Session L1 Acquisition III:

First Language Acquisition III

Type: oral
Chair: Katrin Schneider
Date: Friday - August 10, 2007
Time: 09:00
Room: 5 (Blue)

 

L1 Acquisition III-1 PERCEPTUAL CATEGORIZATION OF SYNTHESIZED ENGLISH VOWELS FROM BIRTH TO ADULTHOOD
Lucie Ménard, Laboratoire de phonétique, Université du Québec à Montréal
Barbara L. Davis, Department of Communication Sciences and Disorders, The University of Texas at Austin
Louis-Jean Boë, Institut de la Communication Parlée
Paper File
  The experiment reported in this paper is aimed at determining the influence of non uniform vocal tract growth on the ability to reach acoustic-perceptual targets in English. An articulatory-to-acoustic model integrating non uniform vocal tract growth has been exploited to synthesize 342 5-formant vowels, covering maximal vowel spaces produced by speakers at 5 growth stages: newborn, 4 years old, 10 years old, 16 years old, and 21 years old (adult stage). 37 American English speakers served as subjects in a perceptual categorization experiment. Results show that the three cardinal vowels /i u a/ can be produced by speakers with a newborn-like vocal tract. It is suggested that articulatory-to-acoustic relationships for a given vowel may differ across growth stages.
L1 Acquisition III-2 Intonational realisation of topic and focus by Dutch-acquiring 4- to 5-year-olds
Aoju Chen, Max Planck Institute for Psycholinguistics
Paper File
  This study examined how Dutch-acquiring 4- to 5-year-olds use pitch accent types and deaccentuation to mark topic and focus at the sentence level and how they differ from adults. The topic and focus were non-contrastive and realized as full NPs. A picture-matching game was designed to elicit topic-focus structures.
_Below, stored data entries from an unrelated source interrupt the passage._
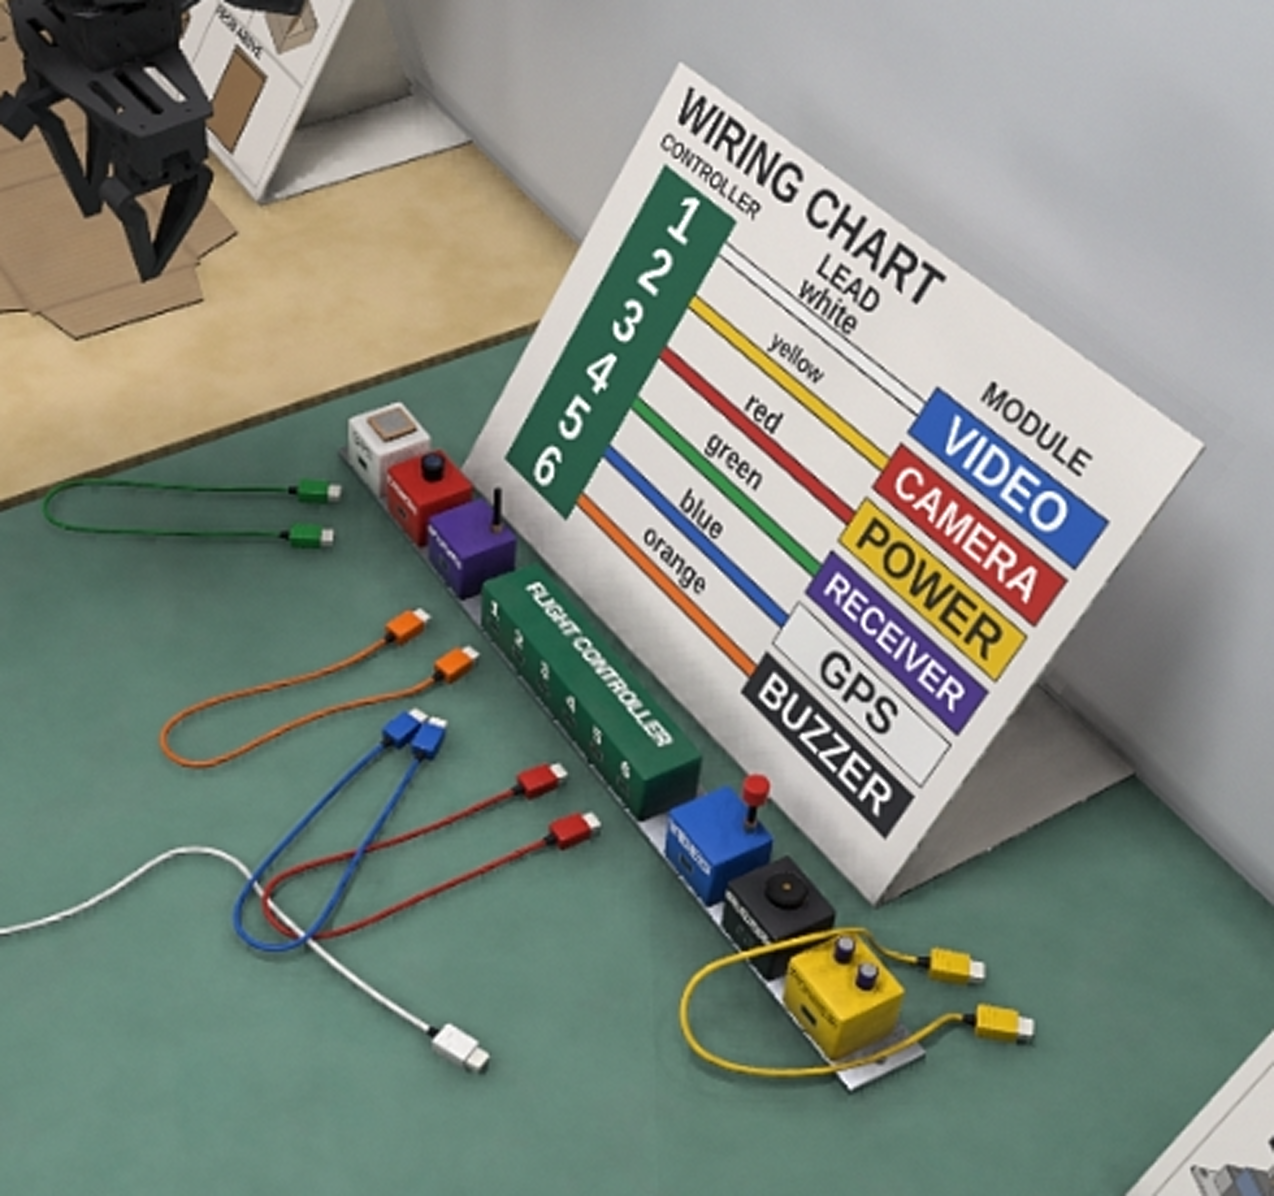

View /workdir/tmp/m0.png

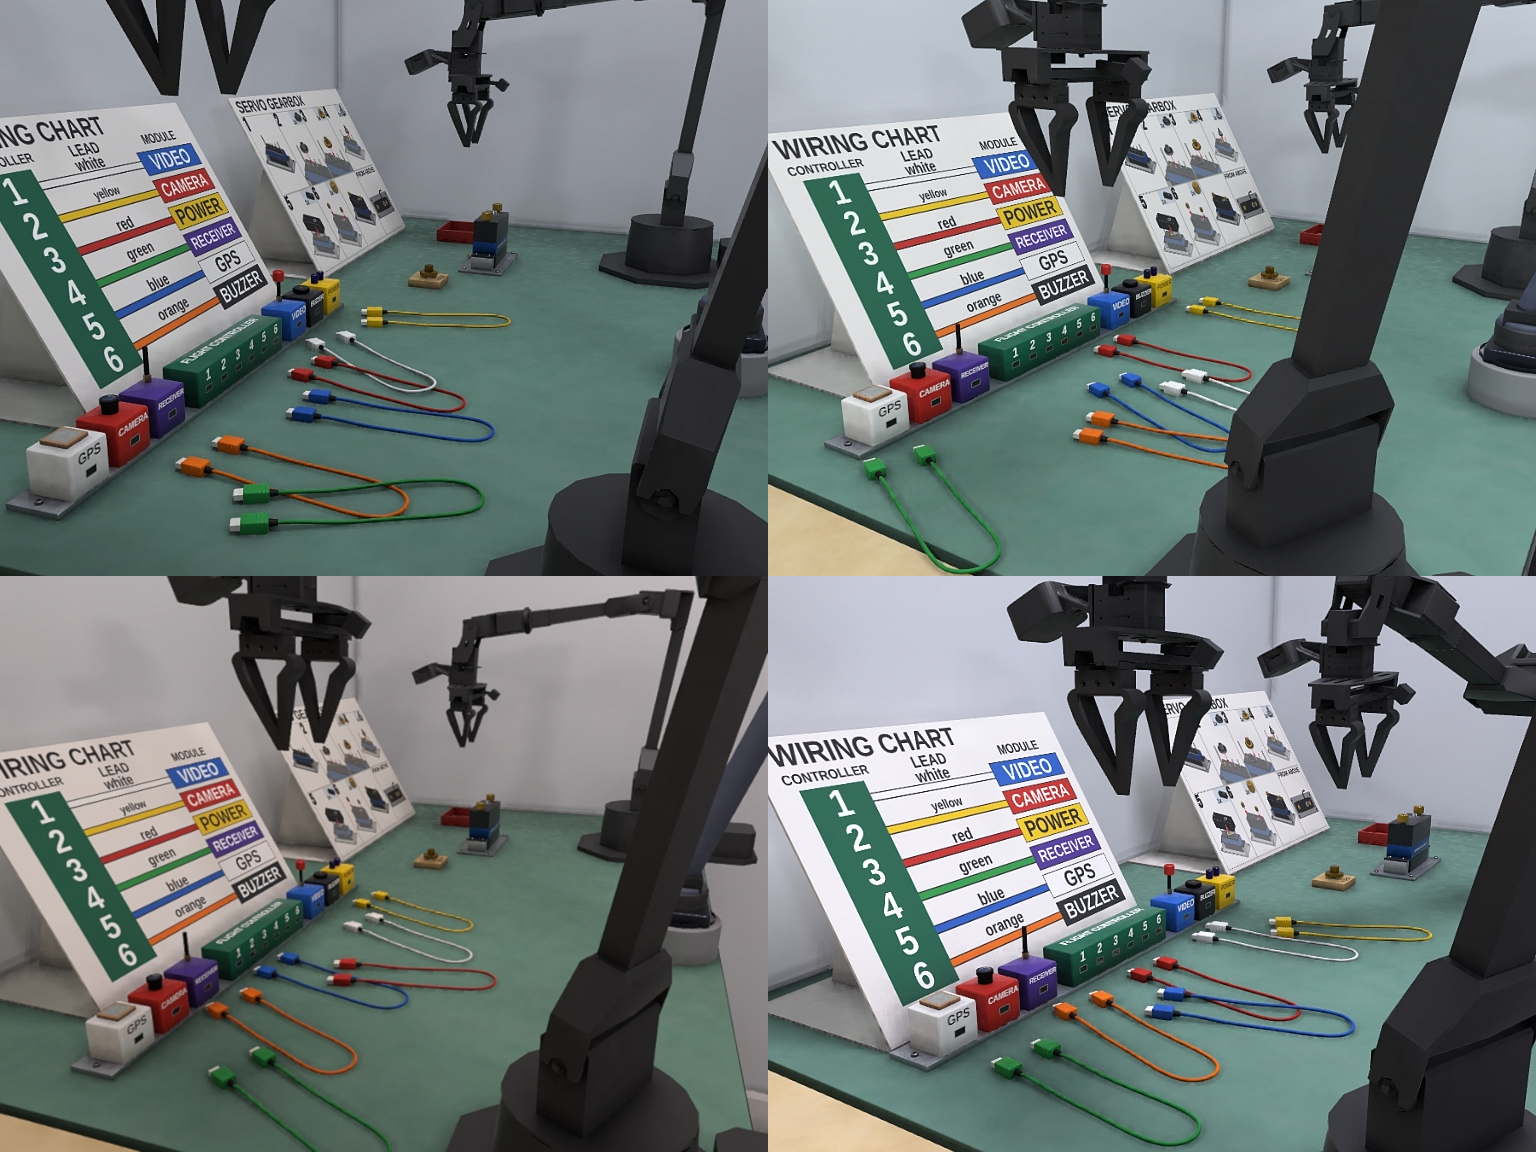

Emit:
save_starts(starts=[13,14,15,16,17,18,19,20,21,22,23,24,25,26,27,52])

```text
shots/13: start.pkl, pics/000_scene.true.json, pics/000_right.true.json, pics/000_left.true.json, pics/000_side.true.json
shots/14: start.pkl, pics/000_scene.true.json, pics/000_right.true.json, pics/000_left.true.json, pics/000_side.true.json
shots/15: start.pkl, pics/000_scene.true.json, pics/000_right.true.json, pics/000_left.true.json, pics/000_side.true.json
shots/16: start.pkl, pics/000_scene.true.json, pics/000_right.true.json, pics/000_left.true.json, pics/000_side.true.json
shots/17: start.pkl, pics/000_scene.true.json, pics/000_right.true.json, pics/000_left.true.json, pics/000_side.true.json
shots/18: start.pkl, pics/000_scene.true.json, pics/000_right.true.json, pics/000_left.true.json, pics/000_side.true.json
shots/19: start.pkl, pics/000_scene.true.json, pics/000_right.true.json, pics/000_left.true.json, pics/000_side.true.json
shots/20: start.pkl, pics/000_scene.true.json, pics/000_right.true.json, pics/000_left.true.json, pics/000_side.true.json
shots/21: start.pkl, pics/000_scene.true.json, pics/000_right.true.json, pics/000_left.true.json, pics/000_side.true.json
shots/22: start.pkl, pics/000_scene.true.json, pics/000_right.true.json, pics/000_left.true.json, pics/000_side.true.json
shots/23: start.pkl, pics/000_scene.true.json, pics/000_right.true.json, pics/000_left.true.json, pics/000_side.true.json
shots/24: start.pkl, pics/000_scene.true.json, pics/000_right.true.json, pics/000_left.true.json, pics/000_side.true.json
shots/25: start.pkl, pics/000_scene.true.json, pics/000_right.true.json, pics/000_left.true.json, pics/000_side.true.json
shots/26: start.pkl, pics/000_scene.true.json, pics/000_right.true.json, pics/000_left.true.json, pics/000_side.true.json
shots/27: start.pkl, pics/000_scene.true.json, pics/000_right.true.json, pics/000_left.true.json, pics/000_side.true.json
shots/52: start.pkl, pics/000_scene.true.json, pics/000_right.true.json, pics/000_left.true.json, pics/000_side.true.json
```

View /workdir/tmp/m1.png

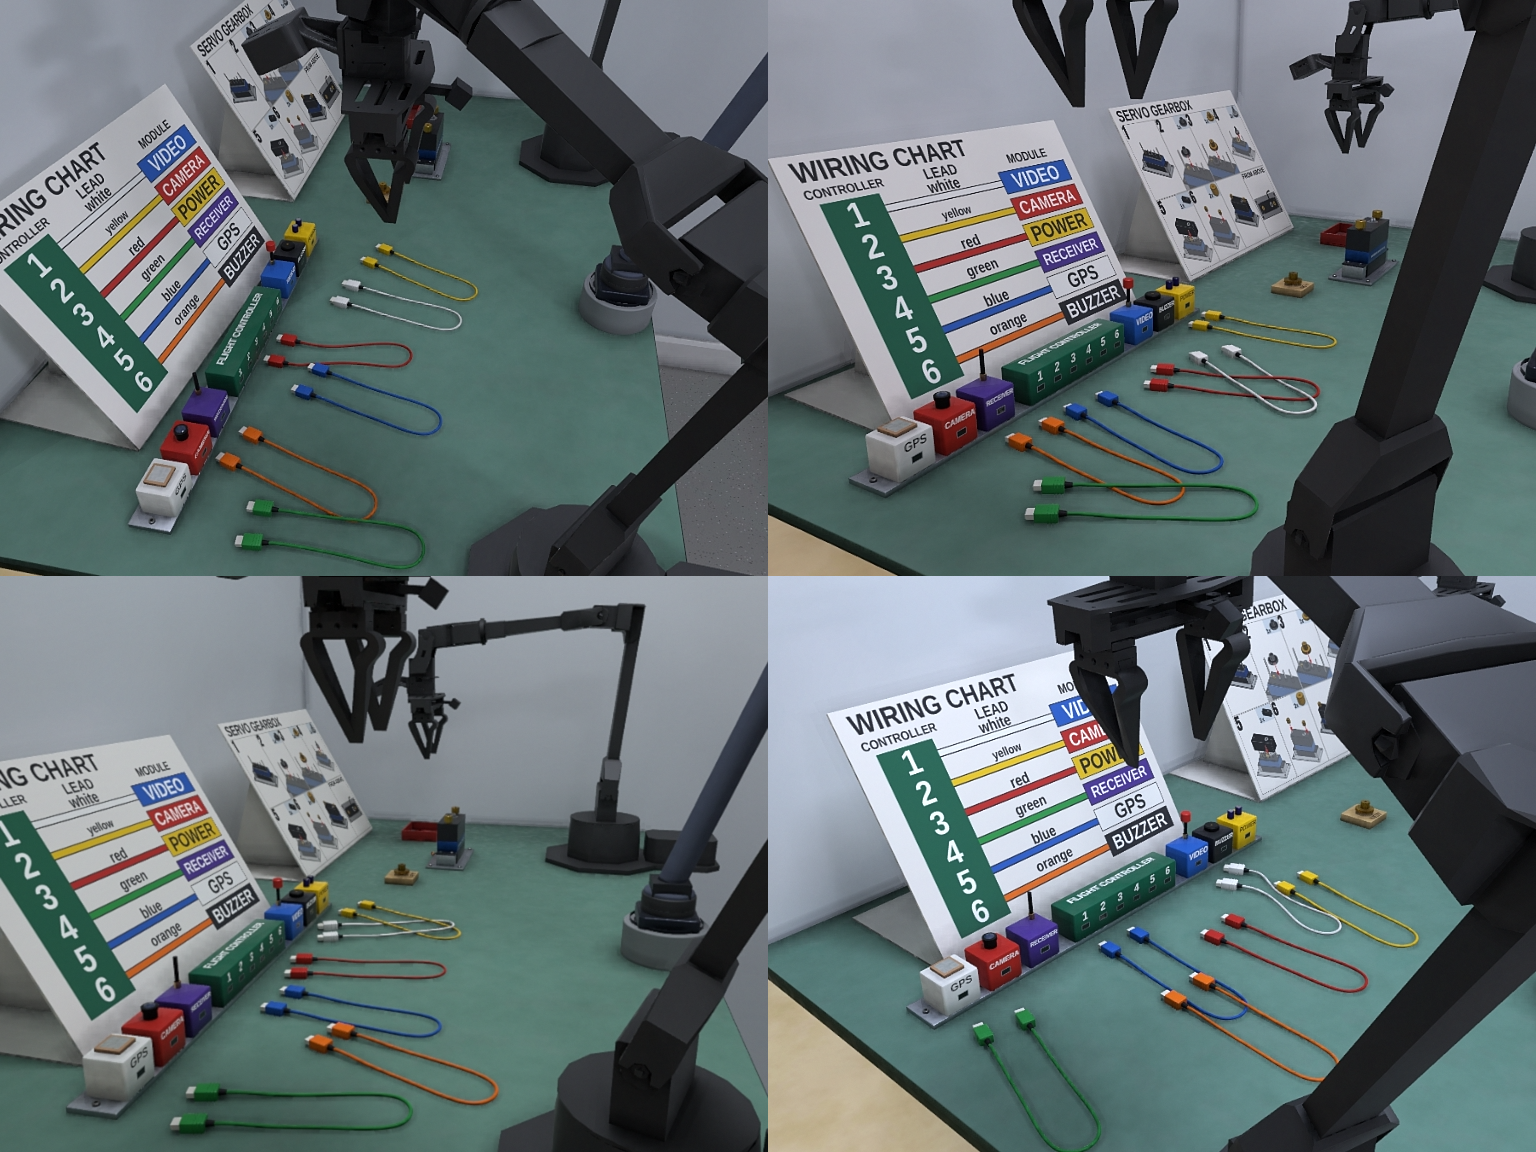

It was found that children realise topic and focus similarly frequently with H*L, whereas adults use H*L more frequently in focus than in topic in sentence-initial position and nearly only in focus in sentence-final position. Further, children frequently realise topic with accentuation, whereas adults mostly deaccent sentence-final topic and use H*L and H* to realise sentence-initial topic because of rhythmic motivation. These results show that 4- and 5-year-olds have not acquired H*L as the typical focus accent and deaccentuation as the typical topic intonation.
L1 Acquisition III-3 German 5-year-olds' intonational marking of information status
Laura E. Herbst, MPI for Psycholinguistics
Paper File
  This paper reports on findings from an elicited production task with German 5-year-old children, investigating their use of intonation to mark information status of discourse referents. In line with findings for adults, new referents were preferably marked by H* and L+H*; textually given referents were mainly deaccented. Accessible referents (whose first mentions were less recent) were mostly accented, and predominantly also realised with H* and L+H*, showing children’s sensitivity to recency of mention. No evidence for the consistent use of a special ‘accessibility accent’ H+L* (as has been proposed for adult German) was found.